James Bensley jwbensley at gmail.com
Fri May 27 14:20:33 EDT 2016


On 27 May 2016 at 18:07, Adam Vitkovsky <Adam.Vitkovsky at gamma.co.uk> wrote:
>> James Bensley
>> Sent: Friday, May 27, 2016 2:28 PM
>> To: cisco-nsp at puck.nether.net
>> Subject: Re: [c-nsp] BFD on ME3600/ME3800/7600s
>>
>> In echo mode the local node sends echo packets at the specified interval of
>> 50ms, the remote node loops them back in hardware (because they are UDP
>> packets they shouldn't be punted to the CPU) and the local node receives
>> and checks it's own echo packets.
>>
> Hmmm and what about the remote node?
> If all the remote node does is looping packets back in HW -how does it know that the link is still operational please?

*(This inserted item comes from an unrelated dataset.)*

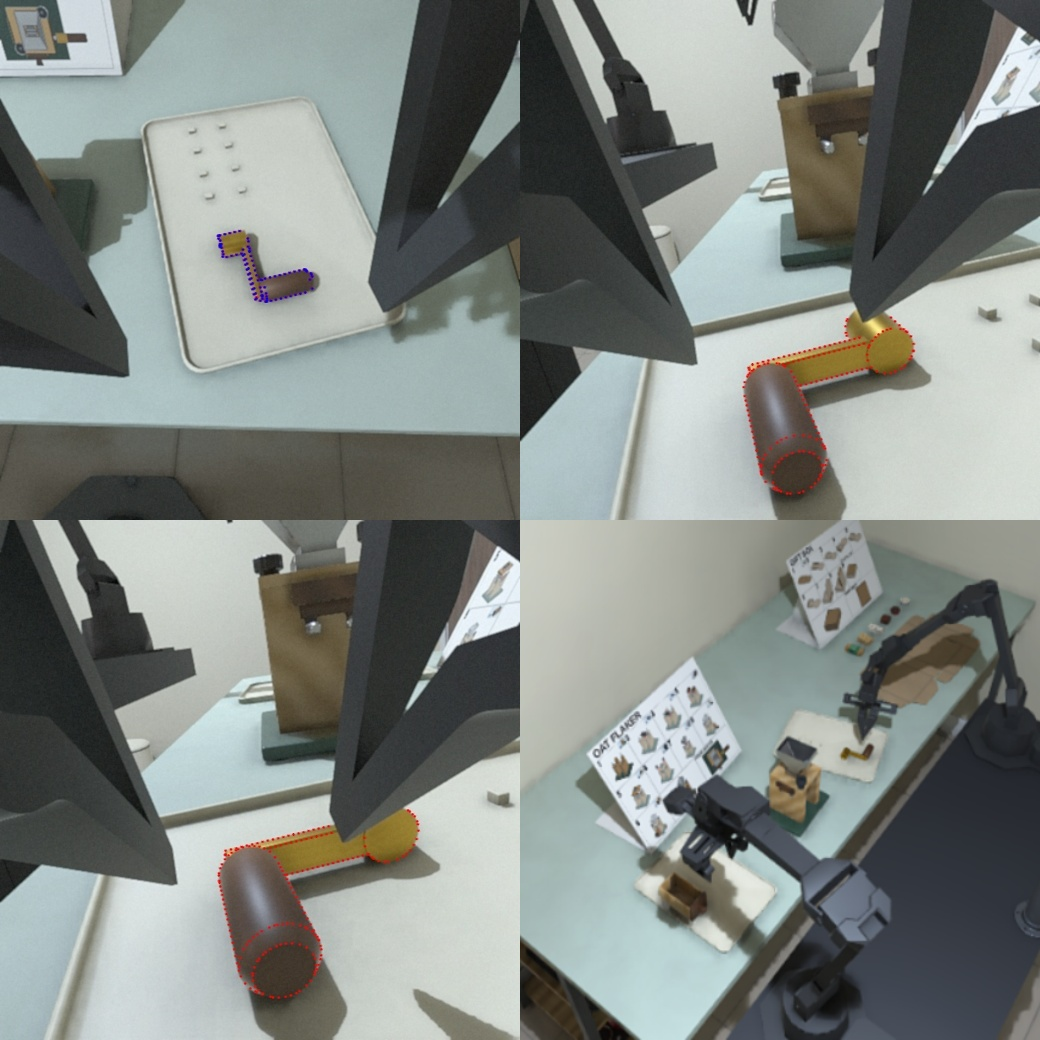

It works the same as I described for the local node. So above I have
only described the operations of BFD echo mode from the perspective of
just one node, the "local" node. BFD in echo mode does have to be
configred on both nodes it you want both nodes to support
bidirectional forwarding detection.

> So in echo mode only one node is sending echo packets and the other node is just responsible for looping them?
> I was under the impression that if you configure BFD echo mode on both ends then both ends will TX and check own packets as well as loop each other's packets.
> Also I would have thought that in echo mode since each side is responsible for checking its own packets independently of the remote end then each side can also run its own timers -though I'm not sure if also in echo mode there's timers negotiation that makes sure one doesn't shoot himself in the foot.

Yeah so two back-to-back routers R1 and R2. R1 sends echo packets, R2
loops them back, R1 checks them. R2 sends packets, R1 loops them back,
R2 checks them. As I said above, I was just describing the operations
from the perspective of one node which I called the "local" node.

Apologies if what I originally said wasn't clear.

Cheers,
James.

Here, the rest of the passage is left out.